FSF3952 Hidden Markov Models 7.5 credits
Content and learning outcomes
Course contents
Markov chains, Conditional Independence, Bayesian inference, forward-backward algorithm, Baum-Welch algorithm, Viterbi algorithm, extensions: factorial hidden Markov model, hidden semi-Markov models, dynamic Bayesian networks.
Project work (modeling, analysis) on an application of interest for the student.
Intended learning outcomes
This course presents an overview of the most important methods of computation and modelling by HMMs and their extensions.
This course focuses primarily on the computational and modeling aspects and will not cover the asymptotic theory (ergodicity e.t.c.) of HMM. Computer-aided project work with datasets forms the essential learning activity.
To pass the course, the student should be able to do the following:
-
to recognize a situation, where the basic HMMs can be regarded as promising model candidates.
-
to recognize a situation, where the extensions of HMMs can be regarded as promising model candidates.
-
be able to implement the basic algorithms with suitable modifications for the data at hand.
-
be able to implement algorithms for choice of model family (state space topology) in HMM
-
to know the main papers on HMMs
-
to place the HMMs in the general picture of statistical learning theory
-
to write at technical report that in a concise technical prose describes the work done in analysing, validating and testing an HMM for a problem.
Literature and preparations
Specific prerequisites
Undergraduate courses in probability, in differential and integral calculus and Markov chains.
Recommended prerequisites
Equipment
Literature
Koski, Timo. Hidden Markov models for bioinformatics. Vol. 2. Kluwer Academic Pub, 2001, selected journal papers.
Examination and completion
If the course is discontinued, students may request to be examined during the following two academic years.
Grading scale
Examination
- INL1 - Assignments, 4.0 credits, grading scale: P, F
- PRO1 - Project work, 3.5 credits, grading scale: P, F
Based on recommendation from KTH’s coordinator for disabilities, the examiner will decide how to adapt an examination for students with documented disability.
The examiner may apply another examination format when re-examining individual students.

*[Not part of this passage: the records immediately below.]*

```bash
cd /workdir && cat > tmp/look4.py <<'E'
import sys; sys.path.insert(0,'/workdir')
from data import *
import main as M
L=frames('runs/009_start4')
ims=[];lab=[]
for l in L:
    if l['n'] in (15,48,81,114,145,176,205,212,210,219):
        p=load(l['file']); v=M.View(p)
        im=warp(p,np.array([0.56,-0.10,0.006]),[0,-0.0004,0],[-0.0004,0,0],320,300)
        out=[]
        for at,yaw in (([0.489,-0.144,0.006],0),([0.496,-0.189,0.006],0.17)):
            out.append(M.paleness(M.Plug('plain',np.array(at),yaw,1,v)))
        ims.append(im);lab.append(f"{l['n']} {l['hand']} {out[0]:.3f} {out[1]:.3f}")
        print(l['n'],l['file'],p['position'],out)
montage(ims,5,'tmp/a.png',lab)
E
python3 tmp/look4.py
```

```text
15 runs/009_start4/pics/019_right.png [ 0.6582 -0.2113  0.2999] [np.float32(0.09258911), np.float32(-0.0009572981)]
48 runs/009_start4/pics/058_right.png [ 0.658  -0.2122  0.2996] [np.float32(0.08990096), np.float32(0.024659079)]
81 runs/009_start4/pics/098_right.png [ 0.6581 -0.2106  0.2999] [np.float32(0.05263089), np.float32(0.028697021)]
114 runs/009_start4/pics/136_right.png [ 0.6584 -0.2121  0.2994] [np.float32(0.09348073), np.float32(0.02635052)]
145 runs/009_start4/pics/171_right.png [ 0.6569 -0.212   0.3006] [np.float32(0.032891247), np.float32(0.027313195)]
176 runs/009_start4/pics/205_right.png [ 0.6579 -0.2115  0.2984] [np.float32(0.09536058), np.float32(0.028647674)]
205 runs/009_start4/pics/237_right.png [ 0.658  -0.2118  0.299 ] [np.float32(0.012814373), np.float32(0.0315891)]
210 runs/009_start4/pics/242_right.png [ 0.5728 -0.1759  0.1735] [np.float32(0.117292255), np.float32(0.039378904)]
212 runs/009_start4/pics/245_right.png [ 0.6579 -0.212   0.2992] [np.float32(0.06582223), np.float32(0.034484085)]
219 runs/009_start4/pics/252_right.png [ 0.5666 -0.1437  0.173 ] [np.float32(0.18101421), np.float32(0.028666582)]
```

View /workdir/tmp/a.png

A project report supervised by and submitted to the examiner.
Other requirements for final grade
Accepted project report.
Opportunity to complete the requirements via supplementary examination
Opportunity to raise an approved grade via renewed examination
Examiner
Ethical approach
- All members of a group are responsible for the group's work.
- In any assessment, every student shall honestly disclose any help received and sources used.
- In an oral assessment, every student shall be able to present and answer questions about the entire assignment and solution.